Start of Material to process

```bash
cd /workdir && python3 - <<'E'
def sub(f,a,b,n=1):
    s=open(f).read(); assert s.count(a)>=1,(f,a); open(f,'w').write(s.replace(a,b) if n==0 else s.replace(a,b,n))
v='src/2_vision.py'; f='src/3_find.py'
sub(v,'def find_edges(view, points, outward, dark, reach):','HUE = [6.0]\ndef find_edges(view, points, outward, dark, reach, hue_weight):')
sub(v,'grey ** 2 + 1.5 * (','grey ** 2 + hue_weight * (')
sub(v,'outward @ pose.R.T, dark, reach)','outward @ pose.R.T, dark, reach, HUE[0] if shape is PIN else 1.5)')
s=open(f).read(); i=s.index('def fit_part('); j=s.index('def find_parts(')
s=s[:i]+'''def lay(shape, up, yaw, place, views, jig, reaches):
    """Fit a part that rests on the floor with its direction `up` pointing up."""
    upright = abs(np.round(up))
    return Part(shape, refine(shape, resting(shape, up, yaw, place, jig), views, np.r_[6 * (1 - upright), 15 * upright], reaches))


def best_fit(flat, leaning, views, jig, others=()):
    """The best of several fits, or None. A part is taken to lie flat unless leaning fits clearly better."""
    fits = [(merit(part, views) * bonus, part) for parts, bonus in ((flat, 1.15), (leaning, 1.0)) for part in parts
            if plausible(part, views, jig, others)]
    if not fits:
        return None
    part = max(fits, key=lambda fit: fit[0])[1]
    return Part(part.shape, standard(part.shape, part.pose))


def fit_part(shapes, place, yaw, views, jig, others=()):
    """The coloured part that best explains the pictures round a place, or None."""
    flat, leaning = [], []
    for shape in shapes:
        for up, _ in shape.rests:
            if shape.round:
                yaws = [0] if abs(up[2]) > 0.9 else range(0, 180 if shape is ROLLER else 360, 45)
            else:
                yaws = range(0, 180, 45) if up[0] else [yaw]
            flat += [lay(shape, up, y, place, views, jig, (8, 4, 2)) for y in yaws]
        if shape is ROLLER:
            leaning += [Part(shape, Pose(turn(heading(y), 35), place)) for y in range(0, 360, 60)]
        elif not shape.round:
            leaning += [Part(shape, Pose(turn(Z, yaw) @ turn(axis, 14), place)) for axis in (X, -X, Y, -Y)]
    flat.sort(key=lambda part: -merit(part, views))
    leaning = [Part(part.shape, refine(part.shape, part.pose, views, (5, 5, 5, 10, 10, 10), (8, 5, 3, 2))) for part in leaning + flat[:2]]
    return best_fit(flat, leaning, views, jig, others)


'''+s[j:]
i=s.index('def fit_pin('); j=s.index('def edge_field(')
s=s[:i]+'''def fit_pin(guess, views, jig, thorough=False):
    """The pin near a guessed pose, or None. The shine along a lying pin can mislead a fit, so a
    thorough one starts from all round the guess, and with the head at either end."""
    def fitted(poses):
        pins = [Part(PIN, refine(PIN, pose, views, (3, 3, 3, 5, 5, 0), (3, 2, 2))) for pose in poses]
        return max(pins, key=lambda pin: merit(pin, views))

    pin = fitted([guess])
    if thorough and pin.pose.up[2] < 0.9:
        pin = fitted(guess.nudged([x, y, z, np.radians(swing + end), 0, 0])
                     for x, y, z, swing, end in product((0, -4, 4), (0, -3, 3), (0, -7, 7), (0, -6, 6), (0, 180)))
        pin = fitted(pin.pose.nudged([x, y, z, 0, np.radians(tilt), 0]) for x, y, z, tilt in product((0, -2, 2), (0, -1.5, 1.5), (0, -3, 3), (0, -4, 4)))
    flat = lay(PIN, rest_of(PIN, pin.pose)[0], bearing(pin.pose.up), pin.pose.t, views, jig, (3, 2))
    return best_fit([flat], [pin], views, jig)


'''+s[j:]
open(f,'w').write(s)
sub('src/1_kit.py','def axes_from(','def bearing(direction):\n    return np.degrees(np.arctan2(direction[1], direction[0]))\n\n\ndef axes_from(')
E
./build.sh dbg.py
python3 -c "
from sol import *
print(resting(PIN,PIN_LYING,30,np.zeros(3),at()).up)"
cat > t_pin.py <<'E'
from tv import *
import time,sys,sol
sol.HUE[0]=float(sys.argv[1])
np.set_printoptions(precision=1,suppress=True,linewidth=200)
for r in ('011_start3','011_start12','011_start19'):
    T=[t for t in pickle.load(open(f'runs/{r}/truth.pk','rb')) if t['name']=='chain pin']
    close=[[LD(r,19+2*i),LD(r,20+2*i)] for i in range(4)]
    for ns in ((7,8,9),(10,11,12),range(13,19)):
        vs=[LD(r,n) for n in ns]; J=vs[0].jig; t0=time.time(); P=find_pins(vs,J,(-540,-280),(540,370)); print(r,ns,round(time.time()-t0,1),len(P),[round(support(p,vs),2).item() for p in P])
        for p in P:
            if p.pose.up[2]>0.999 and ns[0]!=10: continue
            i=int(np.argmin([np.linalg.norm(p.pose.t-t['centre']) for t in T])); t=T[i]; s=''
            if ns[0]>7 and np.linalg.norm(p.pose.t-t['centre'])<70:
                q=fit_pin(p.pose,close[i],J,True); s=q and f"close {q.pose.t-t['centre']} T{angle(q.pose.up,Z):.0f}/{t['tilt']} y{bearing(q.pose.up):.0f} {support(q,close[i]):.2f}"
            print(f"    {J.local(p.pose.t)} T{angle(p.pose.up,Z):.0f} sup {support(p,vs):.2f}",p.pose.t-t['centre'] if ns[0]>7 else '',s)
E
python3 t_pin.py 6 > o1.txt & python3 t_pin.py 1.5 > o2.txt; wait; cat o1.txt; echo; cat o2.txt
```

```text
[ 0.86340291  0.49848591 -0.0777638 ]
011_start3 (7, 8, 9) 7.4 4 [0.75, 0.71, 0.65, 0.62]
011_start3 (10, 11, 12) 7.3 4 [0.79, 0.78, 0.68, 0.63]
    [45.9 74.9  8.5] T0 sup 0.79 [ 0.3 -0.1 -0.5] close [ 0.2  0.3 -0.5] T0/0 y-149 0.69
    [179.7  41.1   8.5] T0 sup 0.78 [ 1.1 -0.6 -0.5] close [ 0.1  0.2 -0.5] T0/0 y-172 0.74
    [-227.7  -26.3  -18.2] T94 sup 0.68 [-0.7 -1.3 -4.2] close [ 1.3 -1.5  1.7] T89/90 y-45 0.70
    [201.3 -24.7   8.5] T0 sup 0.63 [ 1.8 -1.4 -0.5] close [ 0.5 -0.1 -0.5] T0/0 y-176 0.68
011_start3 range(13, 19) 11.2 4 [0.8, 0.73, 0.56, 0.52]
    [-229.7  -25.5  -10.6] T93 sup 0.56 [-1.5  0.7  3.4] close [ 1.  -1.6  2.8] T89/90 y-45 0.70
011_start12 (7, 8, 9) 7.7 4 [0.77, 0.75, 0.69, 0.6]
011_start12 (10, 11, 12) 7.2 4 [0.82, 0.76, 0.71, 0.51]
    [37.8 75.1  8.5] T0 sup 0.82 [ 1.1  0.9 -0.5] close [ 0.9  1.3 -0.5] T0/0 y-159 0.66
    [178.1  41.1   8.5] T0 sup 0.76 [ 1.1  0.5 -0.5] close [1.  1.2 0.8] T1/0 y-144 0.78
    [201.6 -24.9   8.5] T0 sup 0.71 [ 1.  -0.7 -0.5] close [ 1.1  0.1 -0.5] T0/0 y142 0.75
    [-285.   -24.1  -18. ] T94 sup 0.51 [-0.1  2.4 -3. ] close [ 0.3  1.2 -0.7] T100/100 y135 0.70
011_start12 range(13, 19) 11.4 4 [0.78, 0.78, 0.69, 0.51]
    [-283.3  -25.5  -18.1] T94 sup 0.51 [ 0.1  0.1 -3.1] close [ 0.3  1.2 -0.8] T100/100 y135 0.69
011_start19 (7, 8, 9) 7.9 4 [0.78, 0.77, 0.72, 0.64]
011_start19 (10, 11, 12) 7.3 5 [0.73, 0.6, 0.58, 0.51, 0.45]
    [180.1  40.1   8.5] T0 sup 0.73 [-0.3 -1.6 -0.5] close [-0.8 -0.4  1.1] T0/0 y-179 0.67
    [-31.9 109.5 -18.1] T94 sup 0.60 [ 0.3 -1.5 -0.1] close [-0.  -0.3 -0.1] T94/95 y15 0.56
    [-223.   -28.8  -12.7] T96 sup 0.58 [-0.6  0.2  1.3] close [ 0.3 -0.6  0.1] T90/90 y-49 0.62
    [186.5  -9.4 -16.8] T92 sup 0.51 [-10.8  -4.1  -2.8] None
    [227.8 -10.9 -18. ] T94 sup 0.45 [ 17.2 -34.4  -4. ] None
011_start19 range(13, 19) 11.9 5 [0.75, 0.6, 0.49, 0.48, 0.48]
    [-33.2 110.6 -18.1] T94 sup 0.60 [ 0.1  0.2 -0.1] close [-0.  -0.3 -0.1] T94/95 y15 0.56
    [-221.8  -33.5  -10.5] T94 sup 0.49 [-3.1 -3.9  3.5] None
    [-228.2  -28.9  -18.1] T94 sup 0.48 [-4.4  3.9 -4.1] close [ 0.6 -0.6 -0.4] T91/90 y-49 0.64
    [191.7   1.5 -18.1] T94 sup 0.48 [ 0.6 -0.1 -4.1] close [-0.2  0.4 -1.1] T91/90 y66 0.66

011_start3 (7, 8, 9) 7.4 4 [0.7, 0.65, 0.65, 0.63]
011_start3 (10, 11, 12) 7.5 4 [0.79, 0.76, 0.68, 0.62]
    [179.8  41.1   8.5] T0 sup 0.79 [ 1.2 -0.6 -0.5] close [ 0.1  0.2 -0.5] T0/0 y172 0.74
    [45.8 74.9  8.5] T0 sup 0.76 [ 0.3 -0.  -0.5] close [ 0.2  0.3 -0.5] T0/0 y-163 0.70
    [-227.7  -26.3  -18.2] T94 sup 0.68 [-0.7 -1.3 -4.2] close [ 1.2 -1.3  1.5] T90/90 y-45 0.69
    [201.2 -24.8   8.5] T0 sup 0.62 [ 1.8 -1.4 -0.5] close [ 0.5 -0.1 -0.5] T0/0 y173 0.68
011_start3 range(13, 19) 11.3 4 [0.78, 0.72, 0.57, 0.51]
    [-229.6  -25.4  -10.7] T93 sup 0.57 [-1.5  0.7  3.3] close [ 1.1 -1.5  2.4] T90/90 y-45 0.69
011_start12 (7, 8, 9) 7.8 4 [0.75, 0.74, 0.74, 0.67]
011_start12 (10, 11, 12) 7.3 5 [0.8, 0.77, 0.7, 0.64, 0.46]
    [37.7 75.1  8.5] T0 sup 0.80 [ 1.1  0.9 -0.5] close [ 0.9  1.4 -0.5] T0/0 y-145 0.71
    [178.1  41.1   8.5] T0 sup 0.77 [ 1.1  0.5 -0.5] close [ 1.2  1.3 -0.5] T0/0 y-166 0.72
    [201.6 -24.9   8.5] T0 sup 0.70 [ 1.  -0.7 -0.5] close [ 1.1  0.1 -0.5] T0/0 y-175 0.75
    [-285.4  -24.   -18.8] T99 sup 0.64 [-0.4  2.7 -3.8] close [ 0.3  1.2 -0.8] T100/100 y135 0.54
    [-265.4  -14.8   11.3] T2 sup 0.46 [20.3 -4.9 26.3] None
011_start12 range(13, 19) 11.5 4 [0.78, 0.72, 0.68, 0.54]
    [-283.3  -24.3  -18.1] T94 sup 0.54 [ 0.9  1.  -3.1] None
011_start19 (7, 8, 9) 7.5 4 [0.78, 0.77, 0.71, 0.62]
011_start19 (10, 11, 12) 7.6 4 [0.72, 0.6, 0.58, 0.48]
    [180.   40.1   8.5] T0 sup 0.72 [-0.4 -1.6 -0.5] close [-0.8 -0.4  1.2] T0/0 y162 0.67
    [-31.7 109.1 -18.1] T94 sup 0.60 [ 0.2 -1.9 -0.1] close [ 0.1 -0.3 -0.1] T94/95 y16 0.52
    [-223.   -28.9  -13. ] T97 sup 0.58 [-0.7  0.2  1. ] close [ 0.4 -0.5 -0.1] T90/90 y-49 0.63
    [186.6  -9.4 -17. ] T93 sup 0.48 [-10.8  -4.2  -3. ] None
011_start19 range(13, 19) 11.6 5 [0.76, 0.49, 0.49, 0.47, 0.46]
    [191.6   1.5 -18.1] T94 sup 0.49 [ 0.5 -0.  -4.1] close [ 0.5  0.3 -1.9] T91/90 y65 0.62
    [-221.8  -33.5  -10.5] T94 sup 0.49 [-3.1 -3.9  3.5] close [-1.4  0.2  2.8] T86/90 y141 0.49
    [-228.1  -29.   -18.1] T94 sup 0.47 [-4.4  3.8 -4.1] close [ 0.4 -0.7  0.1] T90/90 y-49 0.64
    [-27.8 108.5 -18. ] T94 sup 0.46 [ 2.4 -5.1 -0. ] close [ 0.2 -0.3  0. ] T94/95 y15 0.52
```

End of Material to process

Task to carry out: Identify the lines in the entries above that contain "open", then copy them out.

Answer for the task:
    s=open(f).read(); assert s.count(a)>=1,(f,a); open(f,'w').write(s.replace(a,b) if n==0 else s.replace(a,b,n))
s=open(f).read(); i=s.index('def fit_part('); j=s.index('def find_parts(')
open(f,'w').write(s)
    T=[t for t in pickle.load(open(f'runs/{r}/truth.pk','rb')) if t['name']=='chain pin']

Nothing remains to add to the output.